A Hutukara Associação Yanomami e o CNDH (Conselho Nacional dos Direitos Humanos) solicitaram nesta terça-feira (16) que a CIDH (Comissão Interamericana de Direitos Humanos), oriente o governo brasileiro a fazer a retirada de todos os garimpeiros que operam ilegalmente na Terra Indígena Yanomami, em Roraima. As entidades pedem ação do governo a fim de tentar impedir a disseminação do novo coronavírus.
Os yanomamis calculam que há mais de 20 mil garimpeiros dentro da terra indígena, que já sofre os efeitos da pandemia. Até maio, a Covid-19 já havia matado um adolescente yanomami e contaminado outros cinco indígenas dentro do território. Logo depois, uma rede de pesquisadores e apoiadores divulgou em 8 de junho que já haviam sido registrados quatro mortes e 82 casos dentro da terra indígena, considerada uma das mais vulneráveis no país para o alastramento da doença.
O eventual descumprimento, pelo governo brasileiro, de uma liminar concedida pela CIDH não tem efeito jurídico direto, mas sim diplomático e econômico, além de possibilitar a abertura de uma ação na Corte Interamericana de Direitos Humanos, sediada em São José, na Costa Rica.
Órgão autônomo da OEA (Organização dos Estados Americanos), a CIDH supervisiona o cumprimento da Convenção Americana sobre Direitos Humanos, que entrou em vigor em 1978 e foi ratificada em setembro de 1997 por 25 países, incluindo o Brasil. A Convenção estabelece os direitos humanos que os países se comprometem a respeitar e dar garantias de cumprimento. A CIDH tem o poder, entre outros, de requerer aos Estados-membros que adotem “medidas cautelares” a fim de evitar danos graves e irreparáveis aos direitos humanos em situações urgentes. Por fim, pode também solicitar “medidas provisionais” à Corte Interamericana de Direitos Humanos.
Nos últimos anos organizações do Brasil fizeram vários pedidos à CIDH por supostas violações de direitos humanos, incluindo as decorrentes da construção da usina hidrelétrica de Belo Monte, inaugurada pela presidente Dilma Rousseff em 2016. Desde o começo do governo Jair Bolsonaro, em janeiro de 2019, já foram apresentados pelo menos três pedidos à CIDH.
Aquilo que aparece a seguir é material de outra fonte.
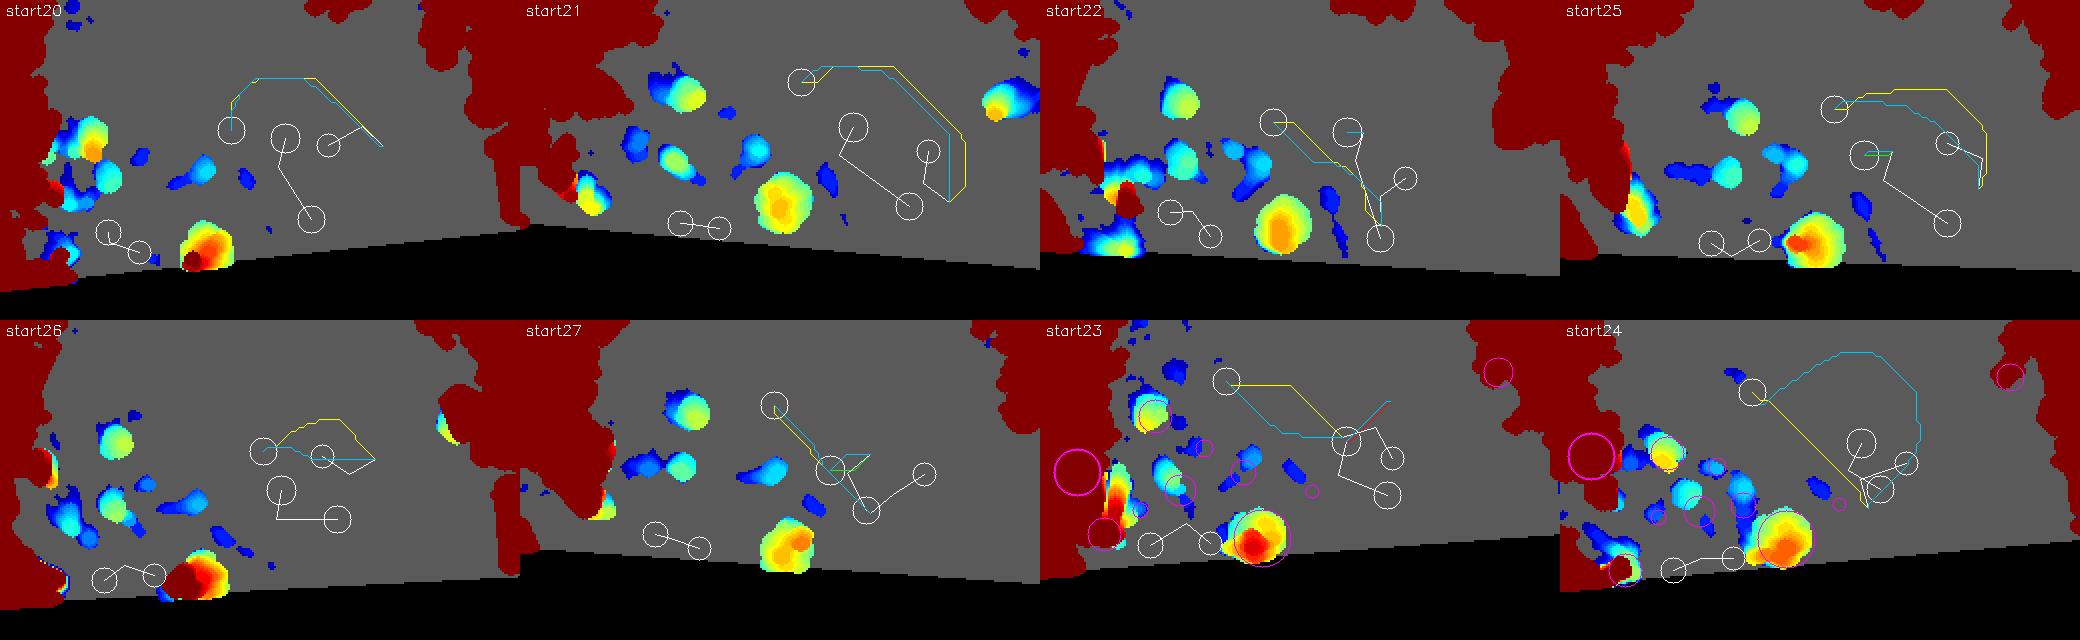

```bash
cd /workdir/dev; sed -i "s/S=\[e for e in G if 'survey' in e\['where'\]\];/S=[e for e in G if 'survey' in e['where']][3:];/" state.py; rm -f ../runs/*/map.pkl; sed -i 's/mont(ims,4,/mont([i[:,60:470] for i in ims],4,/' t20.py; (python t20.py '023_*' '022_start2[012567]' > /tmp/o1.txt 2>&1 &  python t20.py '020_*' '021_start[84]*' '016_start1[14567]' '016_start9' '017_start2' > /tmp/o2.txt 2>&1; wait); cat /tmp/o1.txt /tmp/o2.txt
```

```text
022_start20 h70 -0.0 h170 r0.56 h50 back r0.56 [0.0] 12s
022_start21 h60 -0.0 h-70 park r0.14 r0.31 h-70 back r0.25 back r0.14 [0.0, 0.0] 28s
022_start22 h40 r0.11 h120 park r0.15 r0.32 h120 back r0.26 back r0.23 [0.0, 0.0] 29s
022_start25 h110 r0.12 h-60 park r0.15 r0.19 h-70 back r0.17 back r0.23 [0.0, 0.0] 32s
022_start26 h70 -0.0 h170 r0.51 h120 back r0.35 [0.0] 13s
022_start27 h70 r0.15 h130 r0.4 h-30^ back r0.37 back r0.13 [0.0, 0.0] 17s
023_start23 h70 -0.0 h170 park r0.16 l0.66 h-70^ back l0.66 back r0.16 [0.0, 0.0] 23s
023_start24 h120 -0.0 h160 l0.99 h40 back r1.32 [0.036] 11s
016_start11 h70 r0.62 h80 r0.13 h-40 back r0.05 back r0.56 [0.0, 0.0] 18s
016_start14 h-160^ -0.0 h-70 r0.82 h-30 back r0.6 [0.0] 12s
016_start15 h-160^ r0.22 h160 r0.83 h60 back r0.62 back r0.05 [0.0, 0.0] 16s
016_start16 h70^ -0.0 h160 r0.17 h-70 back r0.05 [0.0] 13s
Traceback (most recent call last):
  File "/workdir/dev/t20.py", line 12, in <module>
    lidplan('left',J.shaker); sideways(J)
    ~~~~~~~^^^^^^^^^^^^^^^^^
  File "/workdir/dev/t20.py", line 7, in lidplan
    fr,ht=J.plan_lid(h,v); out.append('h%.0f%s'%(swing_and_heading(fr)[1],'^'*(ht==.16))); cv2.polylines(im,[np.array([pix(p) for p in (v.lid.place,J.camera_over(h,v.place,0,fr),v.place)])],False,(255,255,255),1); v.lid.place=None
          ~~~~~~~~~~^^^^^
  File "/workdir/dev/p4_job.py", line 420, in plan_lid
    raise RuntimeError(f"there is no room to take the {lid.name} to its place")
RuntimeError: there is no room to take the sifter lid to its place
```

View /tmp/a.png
A solicitação dos yanomamis é subscrita pelo vice-presidente da Hutukara, Dario Kopenawa, que é filho do líder yanomami Davi Kopenawa, e pelo presidente do CNDH, o defensor público da União Renan Vinicius Sotto Mayor de Oliveira. O CNDH é vinculado ao Ministério da Mulher, Família e Direitos Humanos, comandado pela ministra Damares Alves. Em fevereiro passado, uma articulação política entre a ministra e o procurador-geral da República, Augusto Aras, tentou eleger para a presidência um nome ligado à direita, mas foi impedida após uma reação dos mais de 20 membros que integram o CNDH e que elegeram Oliveira para o cargo.
A Terra Indígena Yanomami, a maior do país em extensão, com 9,6 milhões de hectares, quase do tamanho de Portugal, é habitada por cerca de 26 mil indígenas yanomamis e ye’kwanas em cerca de 320 aldeias, além de oito registros de grupos isolados.
Na petição à CIDH, de 31 páginas, Kopenawa e Oliveira pedem a retirada imediata dos garimpeiros e a adoção “de medidas urgentes e eficazes para impedir novas invasões”. Solicitam ainda “medidas urgentes e efetivas” para conter o avanço dos casos da Covid-19 dentro da terra indígena, a reativação das bases de proteção etnoambientais da Funai na região, a identificação e punição dos responsáveis pelo financiamento e operação da atividade garimpeira ilegal e um plano d proteção territorial, entre outras medidas.
“A par das insuficiências estruturais do sistema de saúde indígena para a contingência e tratamento da doença, a população Yanomami e Ye’kwana está perigosamente exposta à doença devido à intensificação da atividade garimpeira ilegal do garimpo em suas terras desde 2018, sem que o Estado brasileiro tenha tomado, com a devida diligência, as medidas necessárias para impedi-la. Assim, as comunidades Yanomami e Ye’kwana estão sob risco de sofrer novamente de graves violações de direitos humanos como consequência da invasão de suas terras tradicionais por garimpeiros, e das epidemias que resultam desse contato”, afirma a petição.